Written by: József Gazsó Module leader: Péter Bárczy Module: Economic Policies Wordcount: 3200
The purpose of this essay is to examine Norway from the perspective of its economic policies. I am trying to pay special attention to its recession resolution technique in order to understand better why this country could preserve itself against the most severe financial crisis of the last few decades. The reason why I picked Norway as a topic is because I lived half-a-year there as an exchange student. Apparently, I was there when the crisis was the most threatening to all the European countries (in the autumn semester of 2008). However, I did not notice huge changes in the standards of living. Due to the country’s extensive reserves, it could protect the economy by keeping the prices relatively stable so the changes in demand could remain almost the same because of the purchasing power of the consumers. Apart from that, the recession had a favourable effect as well on the economy, since the price of oil doubled over a short period of time, so Norway, as a country which is heavily related to oil, could gain significant revenues. For Norway and other countries that are dependent on exports of oil, gas and other commodities, government revenues and current account surpluses are reduced. This will most likely curb the growth of sovereign wealth funds in the near-term future. As Landon T. Jr. (2009) emphasizes, the recession in Norway turned out to be much milder than in most other European countries. This is probably both a result of good economic policies, good financial regulation, and good luck. The monetary policy has been very expansionary since December 2008. Furthermore, the effects of monetary policy on aggregate demand are probably greater in Norway than in most other European countries due to the combination of large household indebtedness and floating mortgage rates. Fiscal policy also became much more expansionary in 2009 on top of the effects of automatic fiscal stabilisers. Good policies and conservative financial regulation are also – at least partly – factors that explain why there has been neither banking crisis, nor severe problems in any Norwegian bank in 2009. Norway’s fiscal position is solid. Its large oil and gas revenues, as well as the policy of saving these revenues and investing them abroad through the Government Pension Fund – Global have allowed Norway to run large budget surpluses and government assets. The
international financial crisis did temporarily cut off many Norwegian banks from international funding, but this problem was manageable, and was fixed without any sizeable credit crunch. Finally it was good luck that the oil price doubled in the year of 2009 and that the Norwegian manufacturing sector is relatively small, quite capital intensive, and not much involved in producing consumer durables.

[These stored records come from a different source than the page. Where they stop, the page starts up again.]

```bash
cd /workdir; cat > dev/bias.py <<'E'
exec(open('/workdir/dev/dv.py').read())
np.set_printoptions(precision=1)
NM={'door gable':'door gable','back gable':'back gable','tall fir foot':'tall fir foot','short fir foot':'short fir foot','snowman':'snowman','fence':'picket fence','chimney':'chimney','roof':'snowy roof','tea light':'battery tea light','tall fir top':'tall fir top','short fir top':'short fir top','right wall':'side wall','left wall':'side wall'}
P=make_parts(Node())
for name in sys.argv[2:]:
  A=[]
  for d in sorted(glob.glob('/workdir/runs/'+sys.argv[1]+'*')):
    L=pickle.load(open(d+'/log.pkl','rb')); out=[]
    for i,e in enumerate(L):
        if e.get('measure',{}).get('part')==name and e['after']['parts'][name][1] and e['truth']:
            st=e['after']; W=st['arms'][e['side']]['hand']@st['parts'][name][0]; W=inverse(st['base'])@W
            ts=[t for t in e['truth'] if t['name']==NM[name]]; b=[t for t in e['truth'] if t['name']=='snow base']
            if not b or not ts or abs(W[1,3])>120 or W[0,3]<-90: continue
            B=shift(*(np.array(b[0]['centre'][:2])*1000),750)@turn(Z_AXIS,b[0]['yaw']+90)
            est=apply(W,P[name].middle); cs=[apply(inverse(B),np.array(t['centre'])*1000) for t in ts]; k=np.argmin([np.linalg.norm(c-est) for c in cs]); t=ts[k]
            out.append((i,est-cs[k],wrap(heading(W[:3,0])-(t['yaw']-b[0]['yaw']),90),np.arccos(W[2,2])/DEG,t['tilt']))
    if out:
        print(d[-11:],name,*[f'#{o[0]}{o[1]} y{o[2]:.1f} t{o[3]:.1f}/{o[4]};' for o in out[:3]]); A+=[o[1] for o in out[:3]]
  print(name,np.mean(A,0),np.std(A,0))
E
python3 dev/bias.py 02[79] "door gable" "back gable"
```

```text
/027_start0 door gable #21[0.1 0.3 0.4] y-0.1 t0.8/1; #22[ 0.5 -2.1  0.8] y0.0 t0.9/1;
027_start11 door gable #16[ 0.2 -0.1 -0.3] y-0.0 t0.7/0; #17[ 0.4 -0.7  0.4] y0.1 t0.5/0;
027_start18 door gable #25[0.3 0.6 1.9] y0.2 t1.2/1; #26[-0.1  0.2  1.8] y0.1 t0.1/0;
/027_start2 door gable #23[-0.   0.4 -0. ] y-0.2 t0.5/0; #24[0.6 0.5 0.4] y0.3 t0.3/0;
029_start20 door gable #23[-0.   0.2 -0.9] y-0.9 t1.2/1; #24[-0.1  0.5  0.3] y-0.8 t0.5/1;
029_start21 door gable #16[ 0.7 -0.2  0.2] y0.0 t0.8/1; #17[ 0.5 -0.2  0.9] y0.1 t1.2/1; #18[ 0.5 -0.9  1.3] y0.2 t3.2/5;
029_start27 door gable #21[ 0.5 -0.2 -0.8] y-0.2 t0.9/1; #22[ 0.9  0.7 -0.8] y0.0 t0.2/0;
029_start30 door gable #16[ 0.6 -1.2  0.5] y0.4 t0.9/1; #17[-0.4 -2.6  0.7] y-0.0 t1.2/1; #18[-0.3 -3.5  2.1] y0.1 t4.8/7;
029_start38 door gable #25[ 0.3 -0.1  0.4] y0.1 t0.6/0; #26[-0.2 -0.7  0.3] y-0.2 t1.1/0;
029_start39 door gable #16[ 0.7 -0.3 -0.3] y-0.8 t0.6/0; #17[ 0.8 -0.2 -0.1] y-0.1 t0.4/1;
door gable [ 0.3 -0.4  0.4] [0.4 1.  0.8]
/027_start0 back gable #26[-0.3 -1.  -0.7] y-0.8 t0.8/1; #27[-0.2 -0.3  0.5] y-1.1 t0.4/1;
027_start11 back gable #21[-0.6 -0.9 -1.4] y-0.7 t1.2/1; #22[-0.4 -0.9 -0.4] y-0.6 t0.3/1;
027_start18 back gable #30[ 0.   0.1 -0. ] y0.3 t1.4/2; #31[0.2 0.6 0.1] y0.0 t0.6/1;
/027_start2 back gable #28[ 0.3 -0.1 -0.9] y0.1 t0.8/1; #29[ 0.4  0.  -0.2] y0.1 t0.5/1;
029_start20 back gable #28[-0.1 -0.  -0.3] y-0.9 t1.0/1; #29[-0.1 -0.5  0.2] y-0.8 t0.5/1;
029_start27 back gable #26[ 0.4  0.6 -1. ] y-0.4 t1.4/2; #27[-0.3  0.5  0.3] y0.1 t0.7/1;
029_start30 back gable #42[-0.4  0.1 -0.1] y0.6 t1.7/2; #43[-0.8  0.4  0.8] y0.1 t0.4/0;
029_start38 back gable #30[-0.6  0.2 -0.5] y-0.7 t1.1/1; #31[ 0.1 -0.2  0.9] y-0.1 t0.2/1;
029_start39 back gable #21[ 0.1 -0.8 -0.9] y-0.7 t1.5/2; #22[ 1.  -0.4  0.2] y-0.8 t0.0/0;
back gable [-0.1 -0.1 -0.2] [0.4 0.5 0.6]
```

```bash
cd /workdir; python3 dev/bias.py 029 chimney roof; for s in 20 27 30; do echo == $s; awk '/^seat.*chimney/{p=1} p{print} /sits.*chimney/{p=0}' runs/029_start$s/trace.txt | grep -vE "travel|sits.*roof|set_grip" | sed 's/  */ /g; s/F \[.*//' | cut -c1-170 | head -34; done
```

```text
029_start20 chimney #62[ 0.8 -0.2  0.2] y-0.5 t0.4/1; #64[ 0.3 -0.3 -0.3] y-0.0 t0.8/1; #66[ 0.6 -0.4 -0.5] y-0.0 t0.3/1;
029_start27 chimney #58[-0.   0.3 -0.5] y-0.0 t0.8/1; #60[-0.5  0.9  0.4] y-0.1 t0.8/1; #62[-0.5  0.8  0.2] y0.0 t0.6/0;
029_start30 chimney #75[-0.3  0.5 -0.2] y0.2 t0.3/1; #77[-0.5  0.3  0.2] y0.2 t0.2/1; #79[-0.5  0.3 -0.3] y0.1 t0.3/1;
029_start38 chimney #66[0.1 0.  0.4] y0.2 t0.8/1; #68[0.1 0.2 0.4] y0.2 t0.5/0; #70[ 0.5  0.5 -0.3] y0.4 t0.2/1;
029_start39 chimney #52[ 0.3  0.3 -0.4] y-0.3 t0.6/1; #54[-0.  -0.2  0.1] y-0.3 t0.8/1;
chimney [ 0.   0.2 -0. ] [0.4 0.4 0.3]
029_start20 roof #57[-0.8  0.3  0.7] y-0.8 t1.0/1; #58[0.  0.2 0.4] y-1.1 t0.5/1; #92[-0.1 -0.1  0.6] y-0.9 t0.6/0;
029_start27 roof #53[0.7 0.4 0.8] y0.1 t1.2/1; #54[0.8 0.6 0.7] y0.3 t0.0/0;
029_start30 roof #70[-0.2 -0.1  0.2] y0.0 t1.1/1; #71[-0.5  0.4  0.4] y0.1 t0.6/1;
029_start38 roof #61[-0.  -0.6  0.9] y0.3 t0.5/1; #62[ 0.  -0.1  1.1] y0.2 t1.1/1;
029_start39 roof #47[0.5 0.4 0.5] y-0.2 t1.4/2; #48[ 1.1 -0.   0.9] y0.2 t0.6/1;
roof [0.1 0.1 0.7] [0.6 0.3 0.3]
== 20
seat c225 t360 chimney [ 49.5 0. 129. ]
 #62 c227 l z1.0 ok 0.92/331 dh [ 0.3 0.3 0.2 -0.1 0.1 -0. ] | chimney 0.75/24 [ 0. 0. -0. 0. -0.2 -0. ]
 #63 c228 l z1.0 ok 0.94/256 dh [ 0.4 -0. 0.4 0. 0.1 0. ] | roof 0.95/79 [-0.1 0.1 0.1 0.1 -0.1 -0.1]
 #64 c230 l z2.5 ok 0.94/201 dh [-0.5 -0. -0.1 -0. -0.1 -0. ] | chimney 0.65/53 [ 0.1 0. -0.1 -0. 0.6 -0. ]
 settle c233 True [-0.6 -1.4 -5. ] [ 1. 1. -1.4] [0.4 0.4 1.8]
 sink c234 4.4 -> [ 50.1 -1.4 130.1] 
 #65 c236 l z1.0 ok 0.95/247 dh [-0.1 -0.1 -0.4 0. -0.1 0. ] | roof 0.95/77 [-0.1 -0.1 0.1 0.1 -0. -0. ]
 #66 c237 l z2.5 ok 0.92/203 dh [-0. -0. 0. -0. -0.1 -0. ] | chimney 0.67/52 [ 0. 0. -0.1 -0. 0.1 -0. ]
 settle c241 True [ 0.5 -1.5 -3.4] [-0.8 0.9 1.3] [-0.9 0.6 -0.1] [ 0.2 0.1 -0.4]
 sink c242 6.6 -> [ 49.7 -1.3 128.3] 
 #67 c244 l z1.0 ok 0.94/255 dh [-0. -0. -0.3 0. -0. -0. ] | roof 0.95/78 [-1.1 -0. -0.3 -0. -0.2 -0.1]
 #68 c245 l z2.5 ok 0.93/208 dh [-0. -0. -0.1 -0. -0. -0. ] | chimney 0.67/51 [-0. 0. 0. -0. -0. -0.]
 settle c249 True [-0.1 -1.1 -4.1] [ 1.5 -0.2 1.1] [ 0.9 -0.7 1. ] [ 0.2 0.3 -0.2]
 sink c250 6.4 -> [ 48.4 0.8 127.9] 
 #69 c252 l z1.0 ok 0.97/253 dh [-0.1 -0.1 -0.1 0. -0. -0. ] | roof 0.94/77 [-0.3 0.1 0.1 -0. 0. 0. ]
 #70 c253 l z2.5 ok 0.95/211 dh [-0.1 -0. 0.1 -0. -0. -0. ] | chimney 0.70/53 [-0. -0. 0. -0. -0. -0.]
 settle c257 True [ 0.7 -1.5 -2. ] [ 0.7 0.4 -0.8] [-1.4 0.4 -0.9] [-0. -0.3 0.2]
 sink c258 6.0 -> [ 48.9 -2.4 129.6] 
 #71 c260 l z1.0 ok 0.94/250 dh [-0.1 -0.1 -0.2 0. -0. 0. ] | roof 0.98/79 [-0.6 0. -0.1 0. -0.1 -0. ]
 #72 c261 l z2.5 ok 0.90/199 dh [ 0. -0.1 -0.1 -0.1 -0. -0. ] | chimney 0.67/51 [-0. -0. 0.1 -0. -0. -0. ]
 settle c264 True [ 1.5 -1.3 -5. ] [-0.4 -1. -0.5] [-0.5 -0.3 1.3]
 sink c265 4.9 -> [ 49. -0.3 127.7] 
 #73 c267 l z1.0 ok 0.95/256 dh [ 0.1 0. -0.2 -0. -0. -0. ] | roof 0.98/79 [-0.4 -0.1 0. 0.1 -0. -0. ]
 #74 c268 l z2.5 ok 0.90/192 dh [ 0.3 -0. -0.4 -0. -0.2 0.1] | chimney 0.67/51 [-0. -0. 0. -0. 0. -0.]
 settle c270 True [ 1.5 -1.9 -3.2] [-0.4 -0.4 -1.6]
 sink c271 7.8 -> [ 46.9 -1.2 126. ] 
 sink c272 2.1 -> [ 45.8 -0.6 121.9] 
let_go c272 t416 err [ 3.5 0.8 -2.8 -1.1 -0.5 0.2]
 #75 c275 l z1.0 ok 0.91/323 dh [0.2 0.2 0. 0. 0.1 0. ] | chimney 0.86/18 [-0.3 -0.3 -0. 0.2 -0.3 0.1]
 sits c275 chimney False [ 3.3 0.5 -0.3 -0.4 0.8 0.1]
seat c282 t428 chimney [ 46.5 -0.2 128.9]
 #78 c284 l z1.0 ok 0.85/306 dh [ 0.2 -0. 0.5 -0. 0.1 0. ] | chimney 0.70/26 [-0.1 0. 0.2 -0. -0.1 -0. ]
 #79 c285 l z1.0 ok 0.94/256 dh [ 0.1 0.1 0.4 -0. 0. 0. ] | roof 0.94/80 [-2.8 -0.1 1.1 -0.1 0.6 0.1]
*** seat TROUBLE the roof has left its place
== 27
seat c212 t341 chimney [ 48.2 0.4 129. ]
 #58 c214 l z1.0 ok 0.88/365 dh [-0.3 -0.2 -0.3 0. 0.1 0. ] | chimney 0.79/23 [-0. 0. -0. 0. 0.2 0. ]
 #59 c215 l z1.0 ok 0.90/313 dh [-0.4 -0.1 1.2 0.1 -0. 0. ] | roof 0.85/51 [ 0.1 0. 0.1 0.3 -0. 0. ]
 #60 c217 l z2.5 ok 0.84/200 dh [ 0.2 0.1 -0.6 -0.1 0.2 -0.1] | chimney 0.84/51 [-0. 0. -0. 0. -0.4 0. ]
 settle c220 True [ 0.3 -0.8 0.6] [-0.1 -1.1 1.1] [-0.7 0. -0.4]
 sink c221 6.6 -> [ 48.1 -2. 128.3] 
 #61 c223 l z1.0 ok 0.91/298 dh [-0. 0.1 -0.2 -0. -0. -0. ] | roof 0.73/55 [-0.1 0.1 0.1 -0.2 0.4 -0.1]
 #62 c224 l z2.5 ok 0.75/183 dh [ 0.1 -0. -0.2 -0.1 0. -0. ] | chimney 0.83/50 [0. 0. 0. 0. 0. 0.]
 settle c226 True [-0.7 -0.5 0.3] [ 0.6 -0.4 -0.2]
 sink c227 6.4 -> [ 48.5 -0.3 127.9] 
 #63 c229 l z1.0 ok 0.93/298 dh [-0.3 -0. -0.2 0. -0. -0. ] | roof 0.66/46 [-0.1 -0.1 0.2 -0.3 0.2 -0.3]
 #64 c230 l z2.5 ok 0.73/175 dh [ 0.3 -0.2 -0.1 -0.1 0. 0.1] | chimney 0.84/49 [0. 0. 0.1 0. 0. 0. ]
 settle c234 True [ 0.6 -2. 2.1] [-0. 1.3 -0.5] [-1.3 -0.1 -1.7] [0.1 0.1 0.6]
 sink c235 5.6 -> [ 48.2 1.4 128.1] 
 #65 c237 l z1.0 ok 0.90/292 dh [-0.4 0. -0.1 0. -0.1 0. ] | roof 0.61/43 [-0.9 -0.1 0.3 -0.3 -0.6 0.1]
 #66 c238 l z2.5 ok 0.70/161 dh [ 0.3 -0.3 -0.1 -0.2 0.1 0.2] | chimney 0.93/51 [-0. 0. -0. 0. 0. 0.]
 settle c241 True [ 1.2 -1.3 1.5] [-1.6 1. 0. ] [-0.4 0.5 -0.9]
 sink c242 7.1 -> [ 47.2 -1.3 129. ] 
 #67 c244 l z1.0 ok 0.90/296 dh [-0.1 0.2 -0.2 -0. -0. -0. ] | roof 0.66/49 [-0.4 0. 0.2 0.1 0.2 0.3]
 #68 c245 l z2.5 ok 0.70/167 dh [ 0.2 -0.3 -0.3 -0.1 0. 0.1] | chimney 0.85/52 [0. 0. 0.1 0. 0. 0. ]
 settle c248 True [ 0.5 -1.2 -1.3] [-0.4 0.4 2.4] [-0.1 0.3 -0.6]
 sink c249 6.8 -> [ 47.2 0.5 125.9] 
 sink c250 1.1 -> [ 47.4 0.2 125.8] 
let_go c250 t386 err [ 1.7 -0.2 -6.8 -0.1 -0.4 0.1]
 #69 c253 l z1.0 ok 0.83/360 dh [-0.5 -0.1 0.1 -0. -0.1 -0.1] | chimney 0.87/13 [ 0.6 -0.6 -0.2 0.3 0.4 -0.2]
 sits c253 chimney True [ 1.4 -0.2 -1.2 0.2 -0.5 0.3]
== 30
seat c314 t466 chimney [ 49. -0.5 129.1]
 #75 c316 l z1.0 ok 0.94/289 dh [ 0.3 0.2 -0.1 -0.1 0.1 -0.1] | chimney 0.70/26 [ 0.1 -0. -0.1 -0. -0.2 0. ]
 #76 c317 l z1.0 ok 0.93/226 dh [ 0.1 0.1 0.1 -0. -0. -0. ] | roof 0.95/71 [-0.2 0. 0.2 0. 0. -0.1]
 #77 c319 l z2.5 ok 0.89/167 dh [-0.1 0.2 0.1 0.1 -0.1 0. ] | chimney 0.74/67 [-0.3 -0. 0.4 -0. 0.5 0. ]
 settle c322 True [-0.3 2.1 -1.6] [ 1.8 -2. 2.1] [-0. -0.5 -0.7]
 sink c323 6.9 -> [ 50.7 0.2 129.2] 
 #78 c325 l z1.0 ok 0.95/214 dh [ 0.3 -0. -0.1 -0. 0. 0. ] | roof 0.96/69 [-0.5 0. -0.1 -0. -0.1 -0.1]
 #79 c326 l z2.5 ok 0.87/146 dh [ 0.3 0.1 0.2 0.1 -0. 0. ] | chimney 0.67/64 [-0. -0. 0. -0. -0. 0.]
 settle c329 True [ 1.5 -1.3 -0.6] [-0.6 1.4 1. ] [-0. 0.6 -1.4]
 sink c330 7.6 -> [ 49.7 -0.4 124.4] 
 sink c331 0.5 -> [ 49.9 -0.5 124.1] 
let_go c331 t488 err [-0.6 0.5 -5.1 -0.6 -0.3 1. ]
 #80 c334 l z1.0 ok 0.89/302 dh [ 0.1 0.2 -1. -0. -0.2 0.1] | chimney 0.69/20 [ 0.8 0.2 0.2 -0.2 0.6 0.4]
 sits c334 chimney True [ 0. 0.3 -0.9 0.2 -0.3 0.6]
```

I find it important to mention, that Norges Bank is Norway’s central bank. The Bank shall promote economic stability in Norway. Norges Bank has executive and advisory responsibilities in the area of monetary policy and is responsible for promoting robust and efficient payment systems and financial markets. Norges Bank manages Norway’s foreign exchange reserves and the Government Pension Fund Global. The objectives of the Bank's core activities are price stability, financial stability and added value in investment management. They are a good source of information, because all the materials are perfectly translated into English so the whole policy system is extremely transparent. The basis of this essay is provided by the articles and publications of Norges Bank. The other most valuable source of information is the Statistiks Sentralbyrå, in other words the Statistics Norway. Statistics Norway prepares and publishes all official statistics on Norway and also engages in extensive research. Statistics...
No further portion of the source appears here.